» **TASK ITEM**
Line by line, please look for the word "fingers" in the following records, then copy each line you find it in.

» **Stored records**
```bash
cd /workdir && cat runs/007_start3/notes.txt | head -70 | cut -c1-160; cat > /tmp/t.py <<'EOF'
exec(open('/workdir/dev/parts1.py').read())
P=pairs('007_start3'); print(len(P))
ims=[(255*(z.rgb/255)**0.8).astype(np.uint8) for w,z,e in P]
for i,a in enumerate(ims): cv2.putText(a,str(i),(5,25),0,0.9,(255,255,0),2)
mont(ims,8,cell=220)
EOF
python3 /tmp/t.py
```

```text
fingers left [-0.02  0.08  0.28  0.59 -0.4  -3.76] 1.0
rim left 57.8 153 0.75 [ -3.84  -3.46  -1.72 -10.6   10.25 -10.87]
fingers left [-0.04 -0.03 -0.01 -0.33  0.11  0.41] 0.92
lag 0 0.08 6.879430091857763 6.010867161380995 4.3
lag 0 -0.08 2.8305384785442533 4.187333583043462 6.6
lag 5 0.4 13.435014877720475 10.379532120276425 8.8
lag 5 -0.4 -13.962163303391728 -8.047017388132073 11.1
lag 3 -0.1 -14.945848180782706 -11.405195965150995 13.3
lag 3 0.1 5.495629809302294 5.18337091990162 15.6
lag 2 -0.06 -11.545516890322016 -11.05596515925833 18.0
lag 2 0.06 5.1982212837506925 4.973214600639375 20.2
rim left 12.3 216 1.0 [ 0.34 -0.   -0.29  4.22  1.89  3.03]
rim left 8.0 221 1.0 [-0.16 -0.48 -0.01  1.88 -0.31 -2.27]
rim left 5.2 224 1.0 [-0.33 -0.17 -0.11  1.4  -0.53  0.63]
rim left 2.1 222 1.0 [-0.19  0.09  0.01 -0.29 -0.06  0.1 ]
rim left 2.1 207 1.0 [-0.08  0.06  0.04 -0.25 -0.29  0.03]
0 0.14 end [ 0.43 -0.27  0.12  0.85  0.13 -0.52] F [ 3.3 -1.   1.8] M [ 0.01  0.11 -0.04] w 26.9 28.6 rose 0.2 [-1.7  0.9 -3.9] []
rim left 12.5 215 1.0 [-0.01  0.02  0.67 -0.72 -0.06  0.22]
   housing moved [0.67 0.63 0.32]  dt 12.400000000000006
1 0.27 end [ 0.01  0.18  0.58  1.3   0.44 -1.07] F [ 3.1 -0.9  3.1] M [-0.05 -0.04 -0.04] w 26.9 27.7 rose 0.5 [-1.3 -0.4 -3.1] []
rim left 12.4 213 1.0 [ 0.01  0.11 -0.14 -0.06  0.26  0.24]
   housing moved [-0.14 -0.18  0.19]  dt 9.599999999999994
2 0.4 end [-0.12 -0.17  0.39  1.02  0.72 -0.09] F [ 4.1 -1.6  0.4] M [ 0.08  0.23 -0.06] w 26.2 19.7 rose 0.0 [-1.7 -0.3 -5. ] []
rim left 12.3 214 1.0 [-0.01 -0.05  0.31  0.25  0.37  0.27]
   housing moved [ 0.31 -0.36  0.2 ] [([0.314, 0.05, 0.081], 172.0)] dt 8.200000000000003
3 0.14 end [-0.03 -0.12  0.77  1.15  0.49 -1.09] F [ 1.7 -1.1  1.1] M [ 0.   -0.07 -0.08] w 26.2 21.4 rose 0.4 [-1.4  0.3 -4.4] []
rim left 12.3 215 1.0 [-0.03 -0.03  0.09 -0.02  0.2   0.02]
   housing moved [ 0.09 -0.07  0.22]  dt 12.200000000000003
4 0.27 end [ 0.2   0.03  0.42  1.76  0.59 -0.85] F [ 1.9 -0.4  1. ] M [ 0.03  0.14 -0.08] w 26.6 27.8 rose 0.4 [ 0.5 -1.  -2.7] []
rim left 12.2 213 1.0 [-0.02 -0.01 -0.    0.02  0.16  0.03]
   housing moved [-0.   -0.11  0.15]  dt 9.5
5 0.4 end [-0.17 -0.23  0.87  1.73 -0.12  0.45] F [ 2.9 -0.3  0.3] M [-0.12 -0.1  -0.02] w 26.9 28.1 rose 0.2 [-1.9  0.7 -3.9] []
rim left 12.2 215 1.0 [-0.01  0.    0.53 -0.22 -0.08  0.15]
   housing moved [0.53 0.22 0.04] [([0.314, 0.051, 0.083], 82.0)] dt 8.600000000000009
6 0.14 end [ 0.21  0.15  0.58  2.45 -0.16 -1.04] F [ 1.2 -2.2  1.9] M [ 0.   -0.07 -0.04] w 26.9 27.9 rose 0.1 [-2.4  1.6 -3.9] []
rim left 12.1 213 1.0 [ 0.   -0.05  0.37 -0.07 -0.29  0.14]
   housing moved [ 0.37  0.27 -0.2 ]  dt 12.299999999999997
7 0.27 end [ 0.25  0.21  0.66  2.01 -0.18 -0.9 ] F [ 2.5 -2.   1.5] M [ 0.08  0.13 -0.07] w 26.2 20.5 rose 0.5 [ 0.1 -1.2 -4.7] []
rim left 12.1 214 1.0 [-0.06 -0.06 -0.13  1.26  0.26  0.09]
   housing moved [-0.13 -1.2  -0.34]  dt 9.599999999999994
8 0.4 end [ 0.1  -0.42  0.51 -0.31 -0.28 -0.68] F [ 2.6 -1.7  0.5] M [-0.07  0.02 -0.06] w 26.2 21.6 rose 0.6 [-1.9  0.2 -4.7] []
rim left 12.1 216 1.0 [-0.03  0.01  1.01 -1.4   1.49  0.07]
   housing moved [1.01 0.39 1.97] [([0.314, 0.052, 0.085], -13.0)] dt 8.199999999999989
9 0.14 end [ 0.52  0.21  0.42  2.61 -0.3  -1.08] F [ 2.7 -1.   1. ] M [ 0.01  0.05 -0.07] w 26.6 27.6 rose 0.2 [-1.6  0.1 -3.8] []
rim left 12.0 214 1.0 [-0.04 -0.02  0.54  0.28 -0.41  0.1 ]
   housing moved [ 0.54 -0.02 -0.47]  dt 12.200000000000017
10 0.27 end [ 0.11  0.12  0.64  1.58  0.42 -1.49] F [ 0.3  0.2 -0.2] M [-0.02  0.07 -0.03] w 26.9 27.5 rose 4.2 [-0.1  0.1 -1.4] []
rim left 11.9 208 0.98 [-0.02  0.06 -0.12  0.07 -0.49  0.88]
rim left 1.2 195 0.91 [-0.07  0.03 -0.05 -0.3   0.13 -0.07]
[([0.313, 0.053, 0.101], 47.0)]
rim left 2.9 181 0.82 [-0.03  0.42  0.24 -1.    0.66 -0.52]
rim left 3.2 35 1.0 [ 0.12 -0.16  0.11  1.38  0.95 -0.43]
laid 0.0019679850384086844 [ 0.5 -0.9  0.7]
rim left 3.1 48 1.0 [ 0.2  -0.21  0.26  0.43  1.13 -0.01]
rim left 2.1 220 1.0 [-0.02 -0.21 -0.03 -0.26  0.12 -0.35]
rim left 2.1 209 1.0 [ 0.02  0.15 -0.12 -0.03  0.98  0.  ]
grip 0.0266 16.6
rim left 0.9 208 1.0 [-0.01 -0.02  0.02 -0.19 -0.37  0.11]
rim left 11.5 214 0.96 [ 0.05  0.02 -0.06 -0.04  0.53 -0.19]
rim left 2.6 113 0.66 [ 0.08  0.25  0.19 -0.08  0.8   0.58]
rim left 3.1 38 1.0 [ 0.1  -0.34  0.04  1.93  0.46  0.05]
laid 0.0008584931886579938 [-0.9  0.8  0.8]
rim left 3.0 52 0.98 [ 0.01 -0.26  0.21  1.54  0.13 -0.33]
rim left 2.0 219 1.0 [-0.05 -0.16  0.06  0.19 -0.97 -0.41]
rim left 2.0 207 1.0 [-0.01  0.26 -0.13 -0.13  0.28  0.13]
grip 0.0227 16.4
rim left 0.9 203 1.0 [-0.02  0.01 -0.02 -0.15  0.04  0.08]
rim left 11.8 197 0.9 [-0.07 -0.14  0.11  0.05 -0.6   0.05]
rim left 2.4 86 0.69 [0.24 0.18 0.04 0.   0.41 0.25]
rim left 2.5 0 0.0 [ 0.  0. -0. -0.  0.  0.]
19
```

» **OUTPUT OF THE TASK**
fingers left [-0.02  0.08  0.28  0.59 -0.4  -3.76] 1.0
fingers left [-0.04 -0.03 -0.01 -0.33  0.11  0.41] 0.92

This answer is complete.